Now they say they have to go, that the tobacco probably messed with her blood vessels and now her tissues are dying. She imagines angry blood vessels scowling as they inflate like pufferfish.
The toes are the first of her body to crumple and fall away. Her bad habit has gone too far and she regrets it. She regrets not letting her toes see the world before they leave it.
She wonders what they would enjoy most before they are let go. She thinks of the photos she's seen on calendars and vacation brochures of feet at the ocean's edge, the waves coming up to tickle them. She drives to the Jersey shore and tries it. But it's April and the water is cold and dark, and she cries out when it reaches her. This has only made her more afraid.

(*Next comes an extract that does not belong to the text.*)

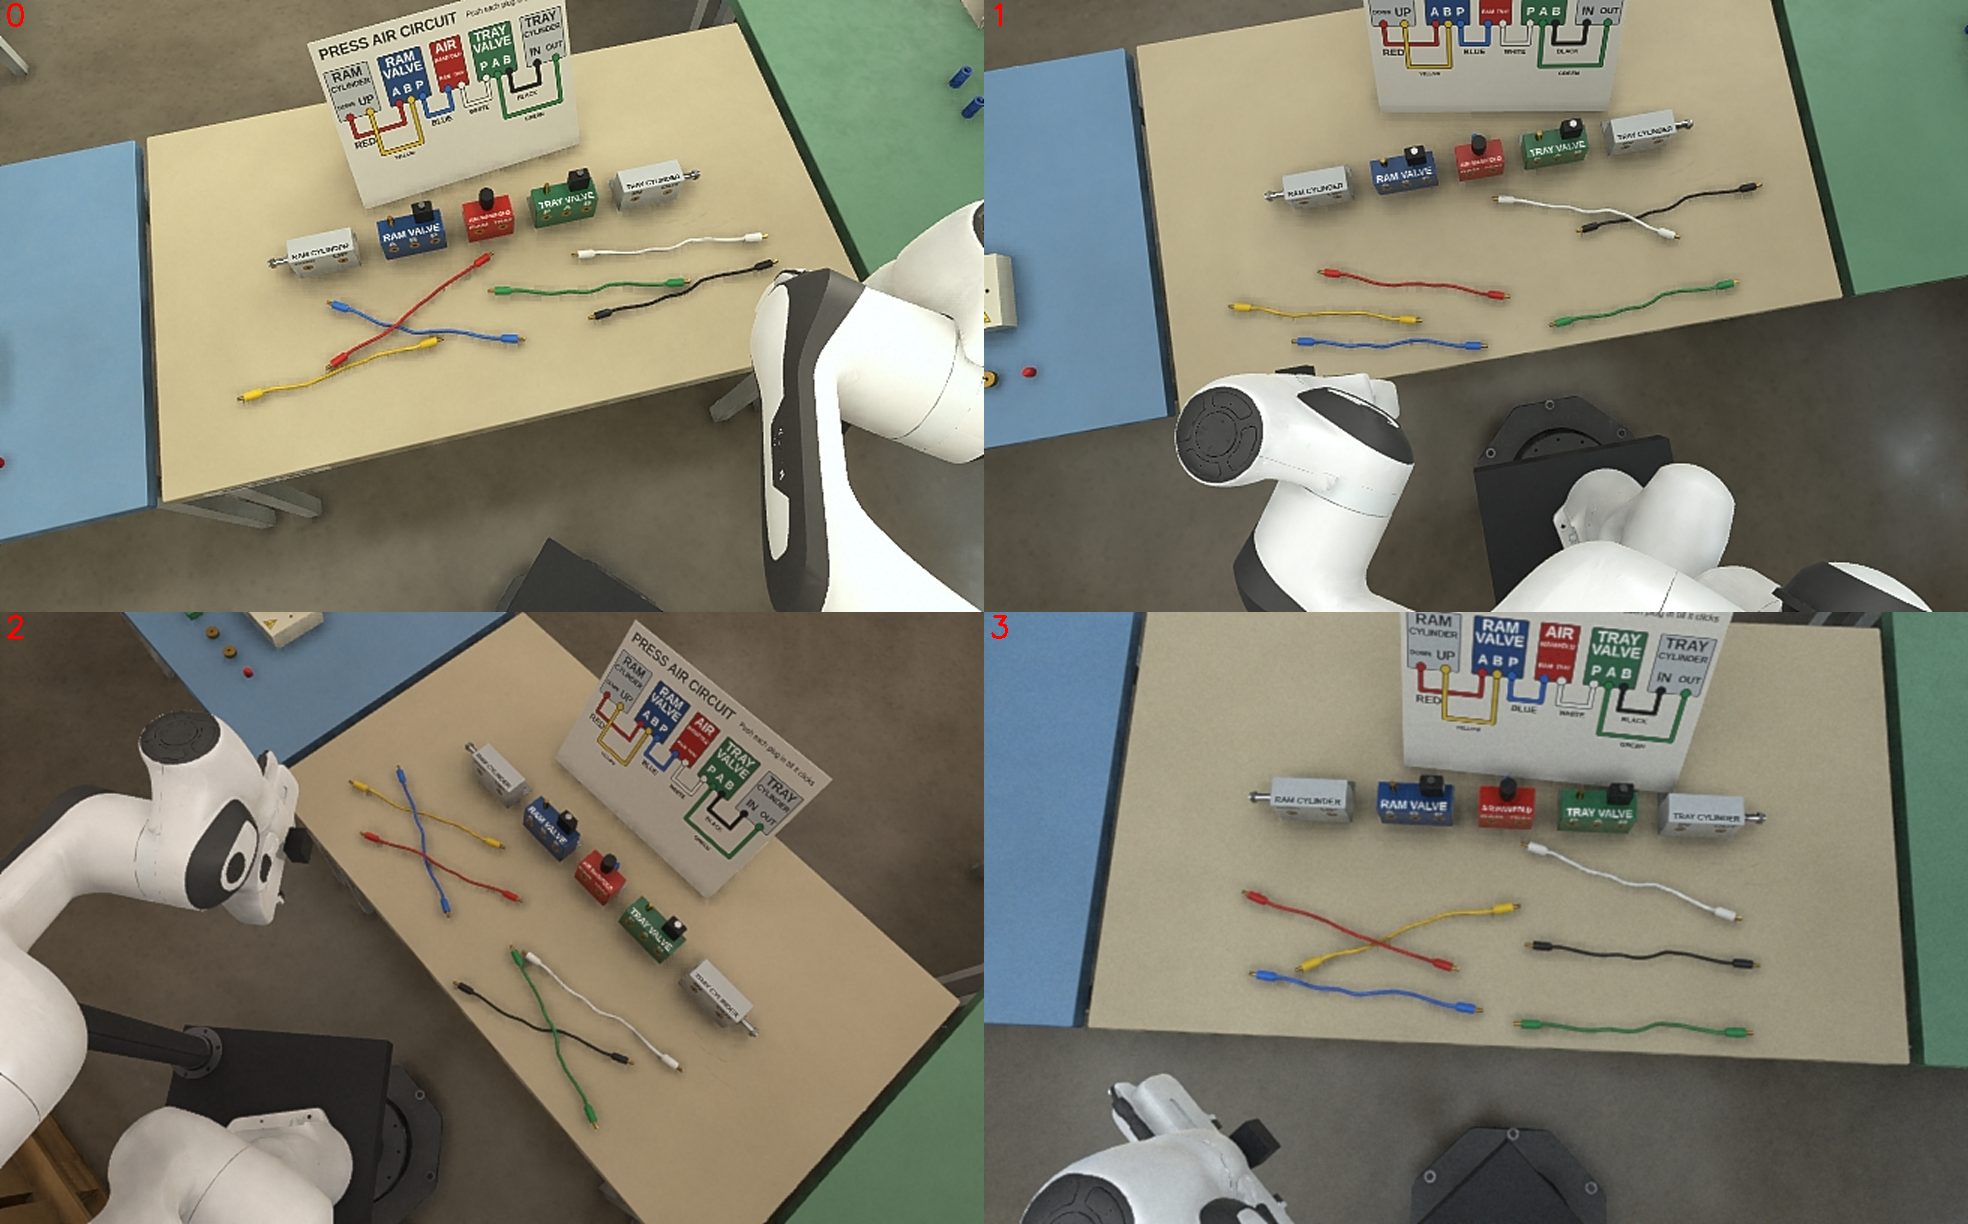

She decides to have it done at home, in Florida, where her mother can care for her afterward. Margaret has just remarried and moved into a house with a pool out back. The night before they have to be let go, Margaret makes everyone cookies, and they stay up late talking about everything but what's going to happen. When everyone is finally asleep, Joan goes out to sit in the dark by the pool with her feet in the water. She thanks her toes for hanging around so long where they were not loved.